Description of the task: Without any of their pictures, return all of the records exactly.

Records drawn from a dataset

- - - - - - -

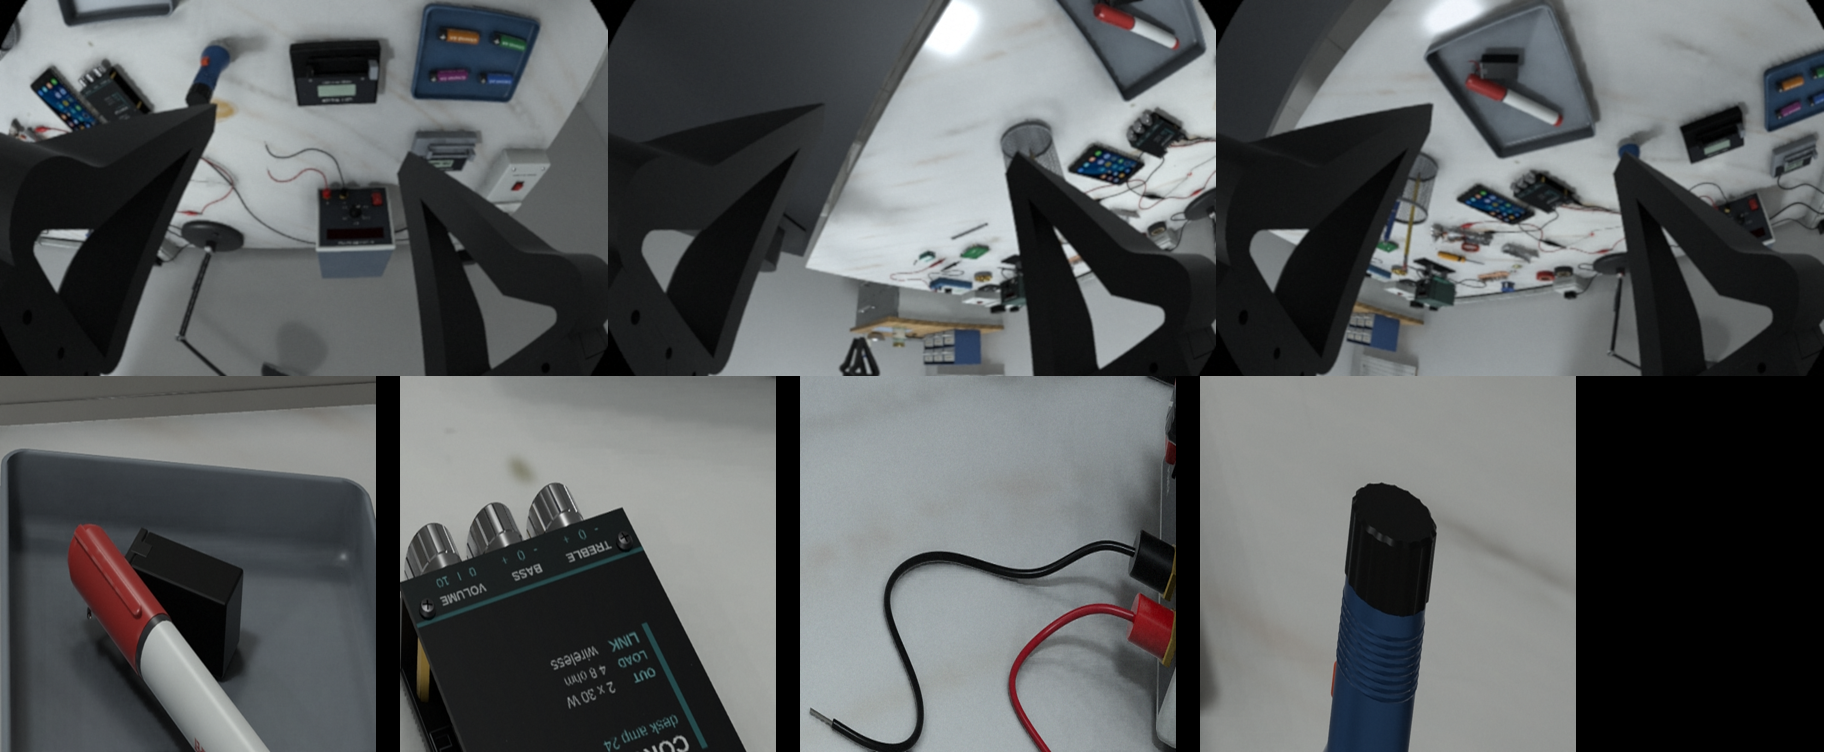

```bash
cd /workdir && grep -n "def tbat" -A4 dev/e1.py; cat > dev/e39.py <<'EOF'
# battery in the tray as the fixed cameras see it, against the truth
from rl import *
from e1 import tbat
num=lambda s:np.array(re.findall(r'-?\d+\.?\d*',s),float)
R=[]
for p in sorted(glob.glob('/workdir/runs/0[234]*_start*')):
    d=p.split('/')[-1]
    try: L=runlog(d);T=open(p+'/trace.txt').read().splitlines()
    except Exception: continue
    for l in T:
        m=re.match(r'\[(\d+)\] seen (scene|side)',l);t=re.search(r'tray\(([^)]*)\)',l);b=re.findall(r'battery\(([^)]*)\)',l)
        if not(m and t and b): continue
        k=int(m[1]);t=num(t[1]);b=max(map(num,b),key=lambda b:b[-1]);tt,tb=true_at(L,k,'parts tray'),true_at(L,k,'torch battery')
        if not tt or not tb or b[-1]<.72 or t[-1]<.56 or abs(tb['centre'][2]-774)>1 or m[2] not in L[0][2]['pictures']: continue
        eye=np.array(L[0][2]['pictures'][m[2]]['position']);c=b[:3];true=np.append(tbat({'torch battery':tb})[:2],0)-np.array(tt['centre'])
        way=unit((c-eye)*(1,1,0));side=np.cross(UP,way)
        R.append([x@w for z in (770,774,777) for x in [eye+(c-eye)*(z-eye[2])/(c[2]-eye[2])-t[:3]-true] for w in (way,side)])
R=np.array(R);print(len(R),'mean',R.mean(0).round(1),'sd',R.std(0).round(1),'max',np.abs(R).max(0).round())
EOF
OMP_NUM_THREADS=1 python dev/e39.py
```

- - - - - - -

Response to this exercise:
```bash
cd /workdir && grep -n "def tbat" -A4 dev/e1.py; cat > dev/e39.py <<'EOF'
# battery in the tray as the fixed cameras see it, against the truth
from rl import *
from e1 import tbat
num=lambda s:np.array(re.findall(r'-?\d+\.?\d*',s),float)
R=[]
for p in sorted(glob.glob('/workdir/runs/0[234]*_start*')):
    d=p.split('/')[-1]
    try: L=runlog(d);T=open(p+'/trace.txt').read().splitlines()
    except Exception: continue
    for l in T:
        m=re.match(r'\[(\d+)\] seen (scene|side)',l);t=re.search(r'tray\(([^)]*)\)',l);b=re.findall(r'battery\(([^)]*)\)',l)
        if not(m and t and b): continue
        k=int(m[1]);t=num(t[1]);b=max(map(num,b),key=lambda b:b[-1]);tt,tb=true_at(L,k,'parts tray'),true_at(L,k,'torch battery')
        if not tt or not tb or b[-1]<.72 or t[-1]<.56 or abs(tb['centre'][2]-774)>1 or m[2] not in L[0][2]['pictures']: continue
        eye=np.array(L[0][2]['pictures'][m[2]]['position']);c=b[:3];true=np.append(tbat({'torch battery':tb})[:2],0)-np.array(tt['centre'])
        way=unit((c-eye)*(1,1,0));side=np.cross(UP,way)
        R.append([x@w for z in (770,774,777) for x in [eye+(c-eye)*(z-eye[2])/(c[2]-eye[2])-t[:3]-true] for w in (way,side)])
R=np.array(R);print(len(R),'mean',R.mean(0).round(1),'sd',R.std(0).round(1),'max',np.abs(R).max(0).round())
EOF
OMP_NUM_THREADS=1 python dev/e39.py
```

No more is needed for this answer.